I don’t assign a lot of math projects. Occasionally we’ll do some “math in real life” homework assignments, but projects of the major-grade variety, that take several weeks to finish, don’t feature heavily in my classes. They aren’t bad by any means, but they aren’t a good fit for my classes right now.
In fact, I only assign one.
This is a project that I did in high school. When we were reviewing for the AP Calculus exam, my teacher assigned this project to our class. Years later, I still have it. It’s survived moves to and from college, to grad school, home from grad school, to an apartment, and now to a house. I still use the thing when I’m preparing notes for class, and I’m still proud of it. I figure that any kind of project that has such a strong effect on me is probably worth assigning.
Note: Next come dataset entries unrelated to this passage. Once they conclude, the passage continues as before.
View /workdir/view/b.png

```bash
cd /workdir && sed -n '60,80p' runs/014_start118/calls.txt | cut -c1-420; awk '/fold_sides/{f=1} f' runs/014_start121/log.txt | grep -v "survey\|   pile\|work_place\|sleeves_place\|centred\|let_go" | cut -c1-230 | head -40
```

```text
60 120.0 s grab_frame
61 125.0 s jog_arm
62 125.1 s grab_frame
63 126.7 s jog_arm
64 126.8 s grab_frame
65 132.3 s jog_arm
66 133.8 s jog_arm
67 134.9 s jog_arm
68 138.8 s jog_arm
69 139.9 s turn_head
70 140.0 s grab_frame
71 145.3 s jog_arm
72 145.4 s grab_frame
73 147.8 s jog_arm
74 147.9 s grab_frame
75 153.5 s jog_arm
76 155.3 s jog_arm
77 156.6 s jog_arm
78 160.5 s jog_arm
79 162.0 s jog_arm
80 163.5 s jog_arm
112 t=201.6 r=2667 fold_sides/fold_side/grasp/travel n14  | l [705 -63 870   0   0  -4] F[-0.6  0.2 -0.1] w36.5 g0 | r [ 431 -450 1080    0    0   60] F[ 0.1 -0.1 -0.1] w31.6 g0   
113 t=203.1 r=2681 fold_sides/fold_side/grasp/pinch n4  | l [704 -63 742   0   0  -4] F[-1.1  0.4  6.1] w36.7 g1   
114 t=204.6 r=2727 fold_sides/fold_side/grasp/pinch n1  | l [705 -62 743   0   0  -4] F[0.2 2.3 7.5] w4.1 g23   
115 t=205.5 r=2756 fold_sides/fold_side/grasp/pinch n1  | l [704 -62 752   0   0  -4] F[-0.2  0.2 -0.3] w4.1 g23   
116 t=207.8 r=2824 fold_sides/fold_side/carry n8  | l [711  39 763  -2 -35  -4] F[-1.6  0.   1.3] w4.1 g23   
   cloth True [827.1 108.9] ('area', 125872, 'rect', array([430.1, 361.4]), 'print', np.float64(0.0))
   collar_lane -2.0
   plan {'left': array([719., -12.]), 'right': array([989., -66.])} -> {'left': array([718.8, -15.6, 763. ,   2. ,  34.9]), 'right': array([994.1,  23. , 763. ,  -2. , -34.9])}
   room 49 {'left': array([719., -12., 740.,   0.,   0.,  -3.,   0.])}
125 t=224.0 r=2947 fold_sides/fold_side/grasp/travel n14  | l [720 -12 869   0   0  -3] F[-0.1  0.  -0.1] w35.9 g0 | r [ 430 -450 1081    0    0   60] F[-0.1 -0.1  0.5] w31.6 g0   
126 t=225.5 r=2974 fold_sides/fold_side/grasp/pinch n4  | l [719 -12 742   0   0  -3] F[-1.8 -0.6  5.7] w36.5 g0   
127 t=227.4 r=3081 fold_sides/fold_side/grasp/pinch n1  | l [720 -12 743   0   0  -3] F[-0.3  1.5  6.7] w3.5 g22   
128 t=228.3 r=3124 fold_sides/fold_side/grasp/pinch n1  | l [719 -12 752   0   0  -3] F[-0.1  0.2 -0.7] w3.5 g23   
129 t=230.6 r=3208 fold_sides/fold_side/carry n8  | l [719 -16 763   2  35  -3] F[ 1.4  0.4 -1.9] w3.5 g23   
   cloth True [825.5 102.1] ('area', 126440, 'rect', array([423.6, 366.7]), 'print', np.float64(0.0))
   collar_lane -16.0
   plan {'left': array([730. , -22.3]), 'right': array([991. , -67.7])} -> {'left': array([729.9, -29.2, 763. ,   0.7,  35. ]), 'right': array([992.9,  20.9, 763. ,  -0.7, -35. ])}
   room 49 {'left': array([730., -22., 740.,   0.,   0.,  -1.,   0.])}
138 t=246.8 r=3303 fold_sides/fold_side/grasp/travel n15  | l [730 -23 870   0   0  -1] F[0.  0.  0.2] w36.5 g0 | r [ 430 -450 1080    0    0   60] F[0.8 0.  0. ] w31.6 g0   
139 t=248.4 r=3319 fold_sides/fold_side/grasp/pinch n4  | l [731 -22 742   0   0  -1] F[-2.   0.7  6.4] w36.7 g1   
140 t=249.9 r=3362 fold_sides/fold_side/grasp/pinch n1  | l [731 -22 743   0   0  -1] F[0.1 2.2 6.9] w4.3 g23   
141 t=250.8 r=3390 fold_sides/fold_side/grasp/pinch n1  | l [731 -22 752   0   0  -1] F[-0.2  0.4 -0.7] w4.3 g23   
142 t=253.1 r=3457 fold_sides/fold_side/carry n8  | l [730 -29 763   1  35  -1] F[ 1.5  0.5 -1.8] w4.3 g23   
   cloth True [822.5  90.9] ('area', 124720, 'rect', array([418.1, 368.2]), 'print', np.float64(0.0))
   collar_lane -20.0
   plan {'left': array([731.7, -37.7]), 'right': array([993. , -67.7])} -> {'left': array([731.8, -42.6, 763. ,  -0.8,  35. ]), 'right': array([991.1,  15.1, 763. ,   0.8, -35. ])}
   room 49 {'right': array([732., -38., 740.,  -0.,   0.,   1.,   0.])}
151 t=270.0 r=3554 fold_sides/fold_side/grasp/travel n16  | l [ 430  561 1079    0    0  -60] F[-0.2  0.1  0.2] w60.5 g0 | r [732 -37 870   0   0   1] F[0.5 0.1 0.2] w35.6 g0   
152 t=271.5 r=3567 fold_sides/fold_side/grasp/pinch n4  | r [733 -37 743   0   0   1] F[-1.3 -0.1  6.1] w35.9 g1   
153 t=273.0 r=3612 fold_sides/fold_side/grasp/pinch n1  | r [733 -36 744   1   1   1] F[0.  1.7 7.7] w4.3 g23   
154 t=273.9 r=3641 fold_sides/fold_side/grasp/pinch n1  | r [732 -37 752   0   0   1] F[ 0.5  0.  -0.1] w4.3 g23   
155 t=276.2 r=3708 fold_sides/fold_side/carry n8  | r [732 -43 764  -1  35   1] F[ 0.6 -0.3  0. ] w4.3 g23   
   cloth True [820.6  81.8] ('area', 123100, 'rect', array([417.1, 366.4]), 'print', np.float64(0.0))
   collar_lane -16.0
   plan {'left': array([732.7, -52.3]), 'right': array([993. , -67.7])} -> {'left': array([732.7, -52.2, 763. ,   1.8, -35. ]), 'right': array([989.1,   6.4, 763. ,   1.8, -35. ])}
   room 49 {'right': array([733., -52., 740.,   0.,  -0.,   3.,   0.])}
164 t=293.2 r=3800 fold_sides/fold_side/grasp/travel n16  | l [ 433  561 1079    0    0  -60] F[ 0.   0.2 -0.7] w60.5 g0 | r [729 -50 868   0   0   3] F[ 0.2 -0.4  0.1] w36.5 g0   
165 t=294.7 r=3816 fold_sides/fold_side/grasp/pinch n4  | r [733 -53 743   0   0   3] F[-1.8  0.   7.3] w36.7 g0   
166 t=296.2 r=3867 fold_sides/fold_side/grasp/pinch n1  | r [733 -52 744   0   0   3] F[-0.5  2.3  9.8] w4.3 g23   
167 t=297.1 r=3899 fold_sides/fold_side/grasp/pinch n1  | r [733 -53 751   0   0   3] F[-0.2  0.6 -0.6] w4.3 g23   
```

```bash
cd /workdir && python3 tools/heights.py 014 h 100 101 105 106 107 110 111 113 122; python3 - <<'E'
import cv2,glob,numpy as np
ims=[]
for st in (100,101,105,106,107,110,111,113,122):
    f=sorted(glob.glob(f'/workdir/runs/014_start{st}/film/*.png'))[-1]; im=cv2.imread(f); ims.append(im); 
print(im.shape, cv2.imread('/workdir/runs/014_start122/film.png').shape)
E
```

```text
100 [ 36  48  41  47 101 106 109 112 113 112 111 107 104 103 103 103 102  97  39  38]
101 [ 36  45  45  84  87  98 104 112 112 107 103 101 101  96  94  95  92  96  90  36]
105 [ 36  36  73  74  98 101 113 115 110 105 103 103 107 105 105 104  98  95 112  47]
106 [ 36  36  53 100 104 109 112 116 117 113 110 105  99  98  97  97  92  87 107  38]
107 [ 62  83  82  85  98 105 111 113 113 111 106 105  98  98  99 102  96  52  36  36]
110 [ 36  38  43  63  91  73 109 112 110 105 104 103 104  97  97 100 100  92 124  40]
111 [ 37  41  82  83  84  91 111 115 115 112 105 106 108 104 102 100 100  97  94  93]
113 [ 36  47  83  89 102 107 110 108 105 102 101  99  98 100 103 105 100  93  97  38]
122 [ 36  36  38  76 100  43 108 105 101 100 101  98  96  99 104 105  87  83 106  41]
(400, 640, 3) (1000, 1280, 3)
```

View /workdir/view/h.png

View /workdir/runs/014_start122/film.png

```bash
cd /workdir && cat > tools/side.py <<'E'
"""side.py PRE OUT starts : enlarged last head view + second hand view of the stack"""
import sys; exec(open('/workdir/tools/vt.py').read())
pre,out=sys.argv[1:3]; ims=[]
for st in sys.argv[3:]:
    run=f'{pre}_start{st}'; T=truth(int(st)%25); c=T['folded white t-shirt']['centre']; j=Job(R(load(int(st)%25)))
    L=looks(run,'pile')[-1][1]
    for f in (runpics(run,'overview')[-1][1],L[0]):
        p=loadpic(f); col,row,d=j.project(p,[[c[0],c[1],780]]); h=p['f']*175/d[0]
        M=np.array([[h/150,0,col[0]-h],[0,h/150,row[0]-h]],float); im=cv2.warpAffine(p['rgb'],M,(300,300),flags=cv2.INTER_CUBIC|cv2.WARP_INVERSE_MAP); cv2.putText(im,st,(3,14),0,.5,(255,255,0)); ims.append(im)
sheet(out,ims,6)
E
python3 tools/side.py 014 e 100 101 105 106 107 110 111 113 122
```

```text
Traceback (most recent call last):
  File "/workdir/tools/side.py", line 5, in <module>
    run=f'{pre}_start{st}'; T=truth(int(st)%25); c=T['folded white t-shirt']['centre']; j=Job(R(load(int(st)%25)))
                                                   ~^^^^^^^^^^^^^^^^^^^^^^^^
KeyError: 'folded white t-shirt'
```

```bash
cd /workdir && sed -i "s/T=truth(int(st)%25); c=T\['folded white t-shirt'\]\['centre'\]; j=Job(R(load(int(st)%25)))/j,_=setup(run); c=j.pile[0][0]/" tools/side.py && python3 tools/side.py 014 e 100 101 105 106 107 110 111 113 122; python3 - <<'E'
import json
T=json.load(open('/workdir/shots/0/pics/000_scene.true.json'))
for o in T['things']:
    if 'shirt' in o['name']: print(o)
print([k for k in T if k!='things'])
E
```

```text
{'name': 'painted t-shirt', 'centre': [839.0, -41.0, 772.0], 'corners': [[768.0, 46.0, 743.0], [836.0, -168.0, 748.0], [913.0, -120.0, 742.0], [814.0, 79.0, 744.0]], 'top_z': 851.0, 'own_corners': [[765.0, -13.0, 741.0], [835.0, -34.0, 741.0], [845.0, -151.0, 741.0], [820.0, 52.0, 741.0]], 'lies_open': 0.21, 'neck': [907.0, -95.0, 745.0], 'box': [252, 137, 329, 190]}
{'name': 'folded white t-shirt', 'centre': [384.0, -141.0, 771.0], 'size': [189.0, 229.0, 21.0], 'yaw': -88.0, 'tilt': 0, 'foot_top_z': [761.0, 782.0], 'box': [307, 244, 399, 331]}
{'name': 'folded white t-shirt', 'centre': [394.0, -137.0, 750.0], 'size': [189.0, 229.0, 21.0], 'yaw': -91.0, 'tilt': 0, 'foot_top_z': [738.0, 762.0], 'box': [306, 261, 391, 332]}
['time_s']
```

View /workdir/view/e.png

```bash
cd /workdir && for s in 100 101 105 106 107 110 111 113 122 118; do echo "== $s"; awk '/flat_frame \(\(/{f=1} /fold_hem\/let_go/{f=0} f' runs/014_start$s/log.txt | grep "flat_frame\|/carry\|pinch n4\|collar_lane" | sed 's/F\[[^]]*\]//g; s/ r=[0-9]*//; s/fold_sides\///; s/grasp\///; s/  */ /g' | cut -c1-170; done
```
The assignment is pretty simple. I hand out a list of 31 topics that cover the essentials of what we’ve studied this past year. Some of them are big ideas, some of them are just detailed things they’ll need for the AP exam, some of them are places where I know they’re weak. For each topic, they have to create a page of notes, including examples. Then they compile them into a notebook with an interesting, mathematically-themed cover. I suggest color, but don’t require it. They have two weeks to work on it. I even break it down for them and tell them to have these pages done and ready to discuss in class on these days. We go over any questions they have on those topics and work some practice problems. It’s Stage 1 of AP review.
You can find the list of topics here:
In the past, this has gone over pretty well. My one BC student still has and uses his notebook from last year. Students usually tell me that it really helps them get ready for the exam, because they’re going over everything and explaining it in their own words. I especially like that they have to put it in their own words. It’s a higher order of learning than just working problems, and it makes them internalize it in a different way. Plus, it’s a fairly easy major grade. It’s time consuming, but it’s not hard, and it’s something they should be doing anyways to study. If you just do a thorough job, you’ll probably get an A.
The projects were due on Friday. I always like the day they’re due because I get to see what they’ve come up with. The ones who really put the time in are usually so proud of their work; it’s fun to see how invested they get in their work. Some of them really go to town on the covers. I love seeing their personalities come through. One girl told me that she stayed up late, markers and sharpies strewn everywhere, working on hers. The cover is only worth about 5 points on the grade, but it’s the most fun.
Grading always takes longer than I remember (I struggle with 11. How did my high school teacher handle 110?), but I get to see the students’ strengths. One girl doesn’t grasp Calculus intuitively, but she takes fantastic notes and explains things really well. Another boy has struggled all year, but put in a lot of work and is starting to pull a lot of the concepts together. Another filled his with inside-jokes from class. These make me smile.
This, of course, is just Stage 1 of AP Review. I’ll post on Stages 2 and 3 sometimes soon.